Lastly, the fitness industry needs to move into the technology realm and look at the effects of exercise on patients both over 3-4 weeks, but also 3-4 years. This will be done through outcomes-based software programs that can be detailed to physicians, health plans, and sports medicine journals. Once the majority of medical fitness centers and health clubs are on board, we will see a changing of the guard in terms of what Americans think is the best type of treatment program to reduce diabetes symptoms, and look at the data of how people exercise, and how many of their health risks are being reduced by a challenging and consistent exercise program. This can be done at any age, and at almost every state of diabetes — whether they are newly diagnosed, or have basic complications that they are dealing with regarding long-standing diabetes. 
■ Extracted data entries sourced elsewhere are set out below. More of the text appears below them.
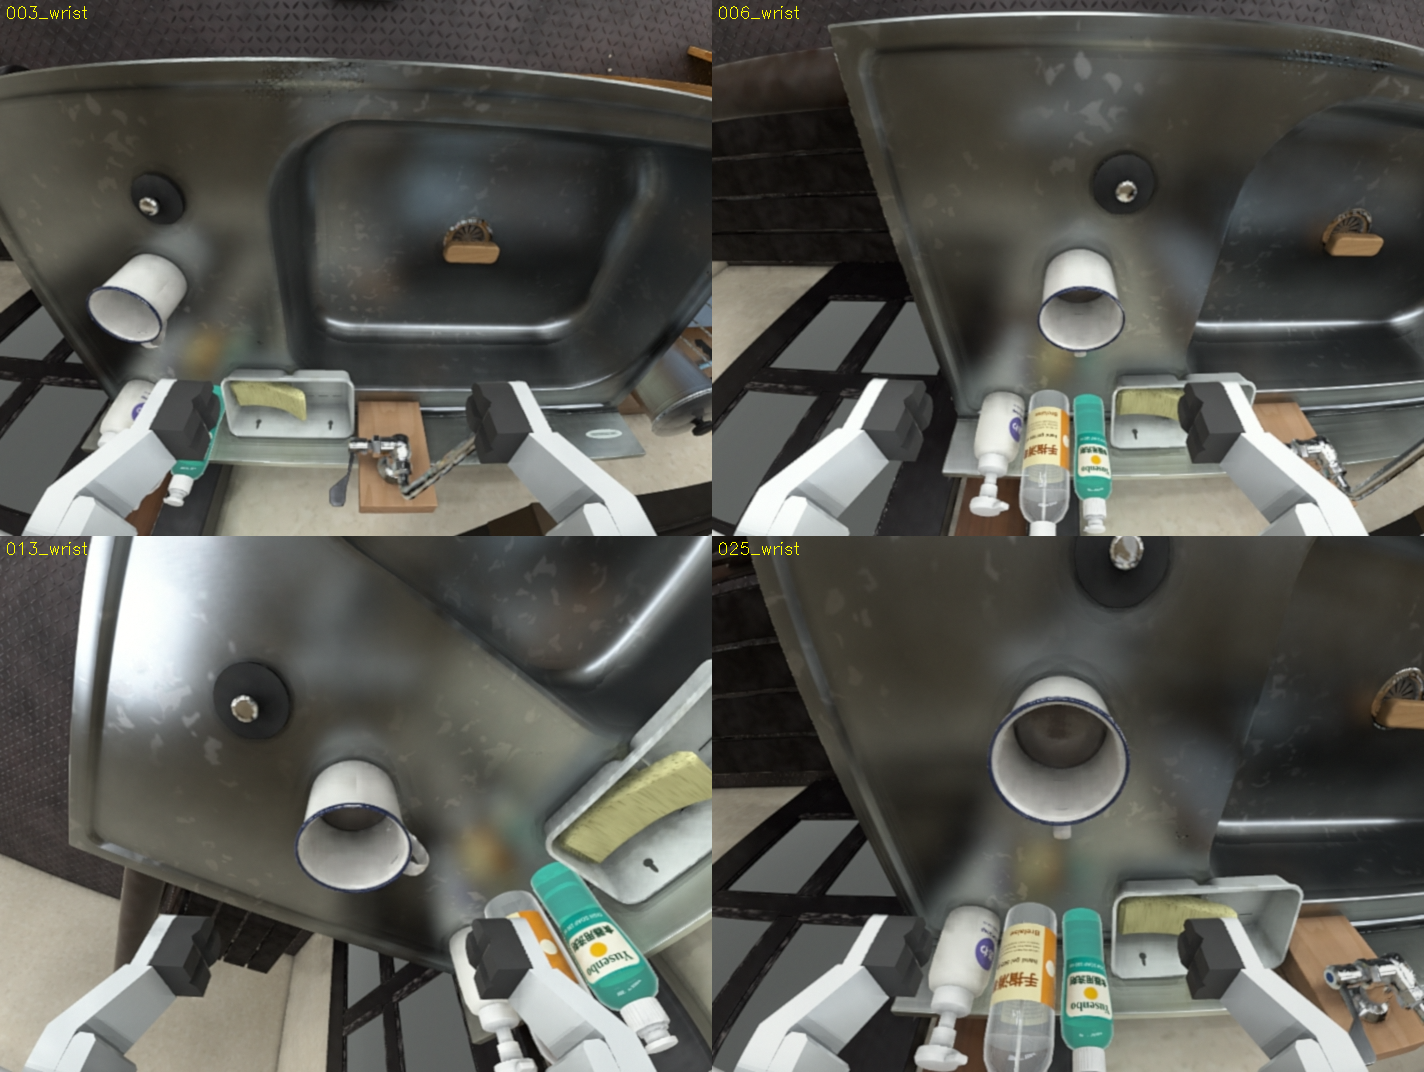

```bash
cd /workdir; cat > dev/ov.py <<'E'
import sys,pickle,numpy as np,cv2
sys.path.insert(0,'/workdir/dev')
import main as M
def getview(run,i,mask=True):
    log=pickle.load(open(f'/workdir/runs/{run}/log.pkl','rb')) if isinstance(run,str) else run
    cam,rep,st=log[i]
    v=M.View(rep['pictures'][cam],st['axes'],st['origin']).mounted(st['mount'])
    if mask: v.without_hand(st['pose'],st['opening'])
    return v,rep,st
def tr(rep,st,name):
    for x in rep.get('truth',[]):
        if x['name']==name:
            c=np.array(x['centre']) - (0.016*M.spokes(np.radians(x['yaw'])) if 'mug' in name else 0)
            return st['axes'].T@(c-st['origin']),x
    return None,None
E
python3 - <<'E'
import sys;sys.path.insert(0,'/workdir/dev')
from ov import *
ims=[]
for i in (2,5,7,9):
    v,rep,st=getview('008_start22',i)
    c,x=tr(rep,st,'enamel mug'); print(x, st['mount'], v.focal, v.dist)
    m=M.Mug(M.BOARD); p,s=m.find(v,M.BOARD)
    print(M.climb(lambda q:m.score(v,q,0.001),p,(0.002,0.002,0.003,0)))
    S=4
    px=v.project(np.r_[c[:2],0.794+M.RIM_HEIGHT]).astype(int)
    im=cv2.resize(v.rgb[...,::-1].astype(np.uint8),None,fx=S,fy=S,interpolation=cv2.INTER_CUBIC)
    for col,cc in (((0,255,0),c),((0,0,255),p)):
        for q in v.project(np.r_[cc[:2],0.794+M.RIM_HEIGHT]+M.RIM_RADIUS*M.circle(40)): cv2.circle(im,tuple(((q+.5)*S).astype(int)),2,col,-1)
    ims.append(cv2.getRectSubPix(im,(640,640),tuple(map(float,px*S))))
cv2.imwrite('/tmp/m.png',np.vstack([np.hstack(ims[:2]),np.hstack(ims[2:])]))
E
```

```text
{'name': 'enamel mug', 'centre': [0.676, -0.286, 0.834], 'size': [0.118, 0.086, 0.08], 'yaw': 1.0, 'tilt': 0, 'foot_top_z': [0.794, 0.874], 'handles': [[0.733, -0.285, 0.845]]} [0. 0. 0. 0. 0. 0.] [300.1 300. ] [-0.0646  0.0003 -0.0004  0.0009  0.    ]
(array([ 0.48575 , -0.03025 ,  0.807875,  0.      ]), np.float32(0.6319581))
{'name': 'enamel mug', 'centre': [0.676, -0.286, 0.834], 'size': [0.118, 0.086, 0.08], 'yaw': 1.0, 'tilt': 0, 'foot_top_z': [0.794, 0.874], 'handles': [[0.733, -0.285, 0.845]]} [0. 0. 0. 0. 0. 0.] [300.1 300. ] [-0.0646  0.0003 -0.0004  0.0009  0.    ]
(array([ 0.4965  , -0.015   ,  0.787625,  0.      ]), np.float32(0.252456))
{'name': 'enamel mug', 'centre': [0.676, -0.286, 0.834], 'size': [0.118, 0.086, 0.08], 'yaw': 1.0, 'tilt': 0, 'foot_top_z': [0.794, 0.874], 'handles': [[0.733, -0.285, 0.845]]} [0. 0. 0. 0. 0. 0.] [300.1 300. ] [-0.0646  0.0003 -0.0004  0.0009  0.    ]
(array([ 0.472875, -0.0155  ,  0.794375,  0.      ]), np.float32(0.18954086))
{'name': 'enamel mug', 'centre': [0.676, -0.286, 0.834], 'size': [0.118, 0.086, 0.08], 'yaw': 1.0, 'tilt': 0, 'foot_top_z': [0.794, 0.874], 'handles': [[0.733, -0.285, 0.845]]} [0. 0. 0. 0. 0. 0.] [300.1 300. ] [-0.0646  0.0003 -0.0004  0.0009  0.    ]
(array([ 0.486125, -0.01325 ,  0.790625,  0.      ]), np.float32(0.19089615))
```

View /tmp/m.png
It is time to embrace exercise as part of a diabetes prevention and reduction strategy.  If not, in 20 years we will probably see the epidemic at such a high level, that a good portion of Americans will not be able to work due to their complications.  The costs to society will be even higher than they are now. It’s a risk we don’t need to take, because of the untapped market of over 31,000 health clubs in the US, there is virtually no reason not to engage in exercise. It would seem that our nation’s health depends on our next steps – literally. 


Eric Durak is President of MedHealthFit – a health care education and consulting company in Santa Barbara, CA. A 25 year veteran of the health and fitness industry, he has worked in health clubs, medical research, continuing education, and business development. Among his programs include The Cancer Fit-CARE Program, Exercise Medicine, The Insurance Reimbursement Guide, and Wellness @ Home Series for home care wellness.